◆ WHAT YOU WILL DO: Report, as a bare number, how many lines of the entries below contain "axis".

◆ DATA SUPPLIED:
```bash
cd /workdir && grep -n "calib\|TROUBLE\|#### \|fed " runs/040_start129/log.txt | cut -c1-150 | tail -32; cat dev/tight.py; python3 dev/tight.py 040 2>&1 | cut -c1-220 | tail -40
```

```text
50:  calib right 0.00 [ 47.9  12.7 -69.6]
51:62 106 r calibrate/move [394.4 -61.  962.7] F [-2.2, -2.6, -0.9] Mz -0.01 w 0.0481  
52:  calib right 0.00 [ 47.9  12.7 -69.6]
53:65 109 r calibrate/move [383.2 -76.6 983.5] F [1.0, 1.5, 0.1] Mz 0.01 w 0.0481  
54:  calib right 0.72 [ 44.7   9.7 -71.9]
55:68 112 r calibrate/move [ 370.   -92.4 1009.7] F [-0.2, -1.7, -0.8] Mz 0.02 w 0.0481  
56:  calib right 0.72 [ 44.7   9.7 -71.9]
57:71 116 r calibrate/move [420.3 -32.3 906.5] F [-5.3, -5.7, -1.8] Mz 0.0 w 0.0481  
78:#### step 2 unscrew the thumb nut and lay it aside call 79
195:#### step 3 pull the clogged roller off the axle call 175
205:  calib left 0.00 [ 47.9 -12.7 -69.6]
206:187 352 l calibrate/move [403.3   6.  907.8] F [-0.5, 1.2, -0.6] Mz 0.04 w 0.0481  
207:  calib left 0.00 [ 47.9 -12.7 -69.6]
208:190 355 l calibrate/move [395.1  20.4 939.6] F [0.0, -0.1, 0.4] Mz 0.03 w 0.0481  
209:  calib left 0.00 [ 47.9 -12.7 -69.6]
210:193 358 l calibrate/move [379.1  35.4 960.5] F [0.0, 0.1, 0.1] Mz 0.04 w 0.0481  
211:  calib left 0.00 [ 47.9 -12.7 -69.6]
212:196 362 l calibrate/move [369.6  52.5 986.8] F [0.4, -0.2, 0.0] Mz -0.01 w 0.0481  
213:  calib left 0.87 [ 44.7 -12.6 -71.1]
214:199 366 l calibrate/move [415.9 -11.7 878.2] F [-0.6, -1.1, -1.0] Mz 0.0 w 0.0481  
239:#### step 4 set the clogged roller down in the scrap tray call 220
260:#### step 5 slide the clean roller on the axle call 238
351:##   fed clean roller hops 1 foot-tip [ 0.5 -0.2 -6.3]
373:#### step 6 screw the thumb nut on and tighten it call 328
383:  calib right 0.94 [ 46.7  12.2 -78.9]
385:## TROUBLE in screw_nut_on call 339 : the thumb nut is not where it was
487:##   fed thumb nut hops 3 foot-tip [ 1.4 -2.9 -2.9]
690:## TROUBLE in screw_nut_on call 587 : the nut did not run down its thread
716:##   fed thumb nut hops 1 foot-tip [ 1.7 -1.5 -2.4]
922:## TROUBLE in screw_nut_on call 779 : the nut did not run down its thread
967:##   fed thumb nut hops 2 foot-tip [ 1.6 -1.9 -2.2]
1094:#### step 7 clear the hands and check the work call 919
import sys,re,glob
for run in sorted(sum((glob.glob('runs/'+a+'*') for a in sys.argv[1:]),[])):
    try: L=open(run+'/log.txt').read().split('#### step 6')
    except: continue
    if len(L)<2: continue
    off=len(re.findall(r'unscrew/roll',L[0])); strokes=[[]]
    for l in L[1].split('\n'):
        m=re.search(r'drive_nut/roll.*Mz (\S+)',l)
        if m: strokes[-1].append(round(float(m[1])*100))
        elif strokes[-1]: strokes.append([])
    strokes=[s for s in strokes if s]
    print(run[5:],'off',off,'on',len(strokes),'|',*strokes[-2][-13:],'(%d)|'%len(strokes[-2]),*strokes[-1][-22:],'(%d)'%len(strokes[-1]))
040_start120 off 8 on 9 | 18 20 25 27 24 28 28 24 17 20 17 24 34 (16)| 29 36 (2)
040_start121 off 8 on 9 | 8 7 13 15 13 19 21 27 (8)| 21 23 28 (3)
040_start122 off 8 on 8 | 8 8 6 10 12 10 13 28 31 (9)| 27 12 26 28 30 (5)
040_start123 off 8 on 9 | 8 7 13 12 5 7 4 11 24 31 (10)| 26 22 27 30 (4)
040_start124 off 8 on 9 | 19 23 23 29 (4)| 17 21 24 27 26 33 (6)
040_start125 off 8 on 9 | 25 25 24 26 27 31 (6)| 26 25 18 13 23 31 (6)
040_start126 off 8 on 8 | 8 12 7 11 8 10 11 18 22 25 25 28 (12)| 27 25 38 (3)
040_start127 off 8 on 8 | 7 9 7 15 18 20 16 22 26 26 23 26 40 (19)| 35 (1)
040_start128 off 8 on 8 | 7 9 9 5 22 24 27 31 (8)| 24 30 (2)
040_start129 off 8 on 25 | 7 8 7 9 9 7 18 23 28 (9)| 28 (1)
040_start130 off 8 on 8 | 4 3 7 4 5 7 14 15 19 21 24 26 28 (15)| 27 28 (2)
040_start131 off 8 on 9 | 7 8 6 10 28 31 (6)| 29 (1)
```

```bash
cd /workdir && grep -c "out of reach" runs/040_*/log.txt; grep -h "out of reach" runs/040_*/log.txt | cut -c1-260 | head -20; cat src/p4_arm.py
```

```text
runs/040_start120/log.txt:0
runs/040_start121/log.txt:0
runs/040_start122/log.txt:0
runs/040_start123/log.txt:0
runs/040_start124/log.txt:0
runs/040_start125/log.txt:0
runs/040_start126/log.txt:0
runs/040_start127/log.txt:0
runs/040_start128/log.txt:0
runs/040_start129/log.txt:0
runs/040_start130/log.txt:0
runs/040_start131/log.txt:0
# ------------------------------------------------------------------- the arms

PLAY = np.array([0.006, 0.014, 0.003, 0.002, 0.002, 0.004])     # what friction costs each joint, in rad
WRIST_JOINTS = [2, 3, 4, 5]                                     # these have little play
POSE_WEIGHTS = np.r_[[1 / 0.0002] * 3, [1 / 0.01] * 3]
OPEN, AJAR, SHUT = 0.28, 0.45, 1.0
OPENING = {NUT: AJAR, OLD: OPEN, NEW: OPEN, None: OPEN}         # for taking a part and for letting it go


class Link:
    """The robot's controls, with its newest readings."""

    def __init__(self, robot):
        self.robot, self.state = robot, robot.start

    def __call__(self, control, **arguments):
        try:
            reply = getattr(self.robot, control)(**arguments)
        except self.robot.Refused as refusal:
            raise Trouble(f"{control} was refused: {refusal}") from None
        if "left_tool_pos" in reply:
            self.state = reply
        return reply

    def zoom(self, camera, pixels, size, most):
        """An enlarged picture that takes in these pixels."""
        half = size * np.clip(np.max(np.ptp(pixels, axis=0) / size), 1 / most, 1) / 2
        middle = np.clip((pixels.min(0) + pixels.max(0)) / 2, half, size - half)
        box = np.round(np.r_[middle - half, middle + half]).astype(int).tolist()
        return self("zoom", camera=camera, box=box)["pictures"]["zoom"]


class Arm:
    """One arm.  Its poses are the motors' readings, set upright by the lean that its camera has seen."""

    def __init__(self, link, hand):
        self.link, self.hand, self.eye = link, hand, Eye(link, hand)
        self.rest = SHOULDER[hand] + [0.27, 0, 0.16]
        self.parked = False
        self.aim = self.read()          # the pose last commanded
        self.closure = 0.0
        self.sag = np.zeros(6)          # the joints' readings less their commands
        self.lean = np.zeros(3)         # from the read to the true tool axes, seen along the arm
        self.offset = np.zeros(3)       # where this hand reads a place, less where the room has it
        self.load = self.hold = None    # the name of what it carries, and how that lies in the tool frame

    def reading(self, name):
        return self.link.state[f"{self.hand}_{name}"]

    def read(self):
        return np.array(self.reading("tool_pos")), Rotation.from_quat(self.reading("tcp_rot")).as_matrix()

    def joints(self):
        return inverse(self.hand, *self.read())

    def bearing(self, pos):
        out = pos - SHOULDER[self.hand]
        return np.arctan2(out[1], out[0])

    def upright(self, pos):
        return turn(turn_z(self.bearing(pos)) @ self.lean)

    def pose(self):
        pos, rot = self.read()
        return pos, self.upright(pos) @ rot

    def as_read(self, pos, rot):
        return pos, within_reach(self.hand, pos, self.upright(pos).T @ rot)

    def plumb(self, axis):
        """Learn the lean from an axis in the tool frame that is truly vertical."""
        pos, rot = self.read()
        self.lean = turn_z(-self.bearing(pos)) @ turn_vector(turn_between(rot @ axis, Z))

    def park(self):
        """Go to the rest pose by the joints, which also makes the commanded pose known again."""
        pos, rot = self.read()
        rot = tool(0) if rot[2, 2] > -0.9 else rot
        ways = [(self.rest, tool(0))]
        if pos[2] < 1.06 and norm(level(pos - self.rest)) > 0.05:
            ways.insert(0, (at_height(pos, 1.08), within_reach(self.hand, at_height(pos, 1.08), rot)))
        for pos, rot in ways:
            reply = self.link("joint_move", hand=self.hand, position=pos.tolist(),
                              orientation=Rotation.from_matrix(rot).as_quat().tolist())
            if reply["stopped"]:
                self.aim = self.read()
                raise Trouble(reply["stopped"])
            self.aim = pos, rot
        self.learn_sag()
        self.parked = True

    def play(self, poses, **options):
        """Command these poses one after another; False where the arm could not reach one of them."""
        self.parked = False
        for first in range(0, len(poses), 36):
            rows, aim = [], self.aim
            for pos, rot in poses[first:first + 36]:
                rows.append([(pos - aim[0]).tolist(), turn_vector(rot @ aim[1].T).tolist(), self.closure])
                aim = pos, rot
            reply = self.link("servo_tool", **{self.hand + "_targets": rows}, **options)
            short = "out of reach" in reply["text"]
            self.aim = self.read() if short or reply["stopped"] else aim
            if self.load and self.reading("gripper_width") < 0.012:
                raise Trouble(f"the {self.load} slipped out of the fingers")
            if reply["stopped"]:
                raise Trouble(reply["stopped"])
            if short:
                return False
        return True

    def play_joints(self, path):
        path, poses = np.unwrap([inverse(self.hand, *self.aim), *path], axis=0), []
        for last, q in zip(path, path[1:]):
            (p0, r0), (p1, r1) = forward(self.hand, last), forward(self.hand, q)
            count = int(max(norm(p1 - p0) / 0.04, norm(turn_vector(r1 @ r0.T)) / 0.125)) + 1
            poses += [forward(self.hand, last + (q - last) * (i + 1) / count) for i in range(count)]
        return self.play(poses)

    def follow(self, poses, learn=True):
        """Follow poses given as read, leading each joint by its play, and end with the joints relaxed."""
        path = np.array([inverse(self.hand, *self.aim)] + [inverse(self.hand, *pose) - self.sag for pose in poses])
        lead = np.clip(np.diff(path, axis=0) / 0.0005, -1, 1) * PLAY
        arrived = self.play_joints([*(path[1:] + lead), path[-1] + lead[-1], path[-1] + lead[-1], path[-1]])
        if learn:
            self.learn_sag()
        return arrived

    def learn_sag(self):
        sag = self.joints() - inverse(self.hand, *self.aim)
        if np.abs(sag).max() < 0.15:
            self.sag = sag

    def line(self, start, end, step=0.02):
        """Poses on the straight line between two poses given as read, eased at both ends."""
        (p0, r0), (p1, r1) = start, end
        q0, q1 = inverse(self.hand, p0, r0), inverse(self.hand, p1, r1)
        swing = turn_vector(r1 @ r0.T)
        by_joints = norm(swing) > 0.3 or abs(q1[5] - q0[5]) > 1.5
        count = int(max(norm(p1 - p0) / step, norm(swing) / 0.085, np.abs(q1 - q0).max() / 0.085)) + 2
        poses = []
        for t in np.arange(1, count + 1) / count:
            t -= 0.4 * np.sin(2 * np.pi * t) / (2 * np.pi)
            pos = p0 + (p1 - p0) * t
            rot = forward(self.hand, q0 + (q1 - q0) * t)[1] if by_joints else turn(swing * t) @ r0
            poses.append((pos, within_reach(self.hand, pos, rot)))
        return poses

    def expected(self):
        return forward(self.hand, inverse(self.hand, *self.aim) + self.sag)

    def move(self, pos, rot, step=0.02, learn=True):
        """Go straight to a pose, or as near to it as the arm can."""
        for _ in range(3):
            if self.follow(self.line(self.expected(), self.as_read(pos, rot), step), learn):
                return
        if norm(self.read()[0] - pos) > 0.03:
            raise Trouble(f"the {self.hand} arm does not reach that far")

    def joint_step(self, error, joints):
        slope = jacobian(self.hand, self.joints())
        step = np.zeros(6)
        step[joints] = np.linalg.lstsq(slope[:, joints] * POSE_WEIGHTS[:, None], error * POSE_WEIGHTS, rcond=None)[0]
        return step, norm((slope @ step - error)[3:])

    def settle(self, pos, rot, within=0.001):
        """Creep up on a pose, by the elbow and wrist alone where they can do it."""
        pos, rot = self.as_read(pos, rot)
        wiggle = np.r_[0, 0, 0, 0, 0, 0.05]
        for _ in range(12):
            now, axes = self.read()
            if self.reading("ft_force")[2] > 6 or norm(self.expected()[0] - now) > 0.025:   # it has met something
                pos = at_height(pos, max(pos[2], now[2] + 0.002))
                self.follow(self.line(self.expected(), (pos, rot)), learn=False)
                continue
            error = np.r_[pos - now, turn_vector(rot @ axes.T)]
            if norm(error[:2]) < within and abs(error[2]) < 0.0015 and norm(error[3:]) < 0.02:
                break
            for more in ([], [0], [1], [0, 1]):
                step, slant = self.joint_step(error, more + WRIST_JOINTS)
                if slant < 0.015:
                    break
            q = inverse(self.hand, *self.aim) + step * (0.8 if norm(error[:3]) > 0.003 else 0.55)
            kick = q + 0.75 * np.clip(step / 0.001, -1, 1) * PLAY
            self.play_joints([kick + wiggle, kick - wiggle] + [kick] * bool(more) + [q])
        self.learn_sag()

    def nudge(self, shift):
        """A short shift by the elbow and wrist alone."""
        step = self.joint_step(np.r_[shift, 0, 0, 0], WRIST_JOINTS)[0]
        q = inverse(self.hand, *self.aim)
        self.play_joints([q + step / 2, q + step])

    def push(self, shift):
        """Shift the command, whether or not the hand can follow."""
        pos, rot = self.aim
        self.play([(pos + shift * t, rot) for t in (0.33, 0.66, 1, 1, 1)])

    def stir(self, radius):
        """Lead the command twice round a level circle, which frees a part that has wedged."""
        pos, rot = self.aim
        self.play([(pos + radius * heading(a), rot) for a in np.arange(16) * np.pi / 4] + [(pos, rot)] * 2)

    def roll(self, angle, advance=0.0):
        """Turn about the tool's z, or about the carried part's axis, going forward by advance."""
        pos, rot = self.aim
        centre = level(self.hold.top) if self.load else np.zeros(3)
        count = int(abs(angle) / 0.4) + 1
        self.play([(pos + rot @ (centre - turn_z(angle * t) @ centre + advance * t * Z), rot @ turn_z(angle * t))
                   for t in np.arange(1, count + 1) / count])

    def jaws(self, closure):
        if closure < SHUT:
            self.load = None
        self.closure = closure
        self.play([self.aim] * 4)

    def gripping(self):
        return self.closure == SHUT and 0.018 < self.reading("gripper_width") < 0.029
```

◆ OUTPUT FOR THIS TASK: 7